На следующий день он снова становится злым, напивается еще до того, как Эффи просыпается. Его взгляд мрачнее смерти. А Эффи становится слишком яркой: теперь ее волосы отливают металлом, а губы и веки она красит в холодный оттенок голубого. Эффи понимает, что она выглядит похожей на труп, но она всегда может сказать, что это такой стиль. Хеймитч то снова не обращает внимания на трибутов, то бросается на них, потом бросается на Эффи, и она отвечает ему тем же.
*
После того, как трибуты погибают и Игры заканчиваются, Эффи с головой окунается в водоворот Капитолия. Ей тридцать семь, многовато для клубов и яркого света, но бары всегда открыты, а Эффи знает, как себя подать; она одевается в сверкающе-белые платья, идеально подходящие к новому цвету волос. Она трахается с мужчинами, покупающими ей выпивку — с теми, у кого серые глаза и едва уловимая улыбка.
В Двенадцатом Дистрикте Хеймитч гадает, какого цвета на самом деле ее волосы, и напивается до такой степени, что не может даже дрочить.
*
Одиннадцать лет. Они получают Китнисс и Пита, обоим по шестнадцать. Китнисс рвется в бой, Пит просто хочет выжить, а еще он влюблен, и Хеймитч решает, что они заслуживают внимания. Эффи не понимает, что в них такого особенного, но она рада любой помощи от Хеймитча, особенно после того, как Китнисс портит стол. Когда Китнисс получает одиннадцать баллов от устроителей Игр, Хеймитч подхватывает Эффи на руки, поднимает ее в воздух, а она начинает визжать и не останавливается даже после того, как он снова ставит ее на пол.
Их трибуты этого года — несчастные влюбленные, все об этом говорят после интервью Пита. Китнисс сердится, но Эффи уговаривает Хеймитча попробовать разыграть эту карту; такие драмы Капитолий любит, спонсоры точно обратят внимание на романтичную и грустную историю любви.
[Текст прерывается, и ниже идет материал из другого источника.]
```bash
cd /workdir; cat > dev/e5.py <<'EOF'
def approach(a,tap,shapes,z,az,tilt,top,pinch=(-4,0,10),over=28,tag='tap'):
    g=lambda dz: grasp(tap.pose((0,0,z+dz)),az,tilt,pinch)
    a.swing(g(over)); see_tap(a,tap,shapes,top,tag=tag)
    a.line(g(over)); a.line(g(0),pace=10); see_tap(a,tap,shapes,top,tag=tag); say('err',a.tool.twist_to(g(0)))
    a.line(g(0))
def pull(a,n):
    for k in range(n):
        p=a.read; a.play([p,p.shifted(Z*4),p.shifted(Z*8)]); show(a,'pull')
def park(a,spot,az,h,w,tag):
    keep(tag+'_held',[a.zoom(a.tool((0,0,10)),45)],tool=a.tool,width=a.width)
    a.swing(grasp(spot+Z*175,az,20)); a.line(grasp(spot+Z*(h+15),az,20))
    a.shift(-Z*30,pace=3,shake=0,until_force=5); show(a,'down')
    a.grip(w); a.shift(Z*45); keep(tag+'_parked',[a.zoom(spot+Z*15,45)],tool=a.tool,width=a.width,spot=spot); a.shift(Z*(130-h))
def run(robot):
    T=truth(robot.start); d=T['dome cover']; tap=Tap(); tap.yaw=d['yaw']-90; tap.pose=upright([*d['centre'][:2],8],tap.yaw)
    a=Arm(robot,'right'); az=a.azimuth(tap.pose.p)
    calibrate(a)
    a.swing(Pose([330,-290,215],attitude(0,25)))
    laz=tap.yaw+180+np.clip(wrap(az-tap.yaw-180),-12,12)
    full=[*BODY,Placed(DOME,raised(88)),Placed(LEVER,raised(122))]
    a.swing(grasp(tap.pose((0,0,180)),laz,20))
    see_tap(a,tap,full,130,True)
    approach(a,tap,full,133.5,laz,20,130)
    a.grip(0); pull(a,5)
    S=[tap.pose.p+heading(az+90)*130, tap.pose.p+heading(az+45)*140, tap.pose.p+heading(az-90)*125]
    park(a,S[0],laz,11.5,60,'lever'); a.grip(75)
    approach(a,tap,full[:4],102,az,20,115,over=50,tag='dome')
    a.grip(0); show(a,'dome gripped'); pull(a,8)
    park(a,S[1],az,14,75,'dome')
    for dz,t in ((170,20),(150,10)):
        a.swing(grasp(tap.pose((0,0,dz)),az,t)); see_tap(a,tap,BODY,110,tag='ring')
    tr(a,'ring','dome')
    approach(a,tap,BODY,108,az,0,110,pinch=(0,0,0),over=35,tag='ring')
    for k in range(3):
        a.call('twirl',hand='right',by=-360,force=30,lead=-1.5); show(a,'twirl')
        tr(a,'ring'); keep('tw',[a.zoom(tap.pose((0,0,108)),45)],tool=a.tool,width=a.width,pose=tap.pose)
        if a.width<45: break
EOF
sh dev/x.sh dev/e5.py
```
Ночью — последней ночью перед отправкой трибутов на арену — Хеймитч приходит в комнату Эффи. Он пьян, его глаза горят, и когда он наваливается на Эффи, она жалеет, что на ней нет доспехов из шелка и маски яркого макияжа.
— Твои волосы, — говорит он, и у Эффи перехватывает дыхание, она не может даже улыбнуться. Ее волосы выглядят слишком яркими, даже она сама иногда не может не думать о крови, глядя на них. — Они такие красные.
— Клубничные, — машинально уточняет Эффи. Хеймитч придвигается к ней ближе, обнимает за плечи и улыбается. — Я не уверена, что…
— Разве? — спрашивает он. Его рука скользит по ее горлу, большой палец гладит ключицу, вторая рука легко сжимает ладонь Эффи. У него теплые руки, но Эффи все равно вздрагивает, вздыхает так громко, что это похоже на стон. Хеймитч смеется.
А потом в нем не остается уже ни капли романтичной нежности. Он груб, он впечатывает свои пальцы в ее спину и бедра, оставляя синяки. Она жестока, она впивается зубами в его грудь, шею, запястья. Кончая, Хеймитч кусает ее язык до крови — и Эффи едва не плачет от боли, когда кончает сама. И потом сразу отправляется в ванную. Когда она возвращается, Хеймитч уже нет, и Эффи этому рада. Она мурлычет под нос какую-то мелодию, поправляя постель, и кусает губы, чтобы снова почувствовать вкус крови.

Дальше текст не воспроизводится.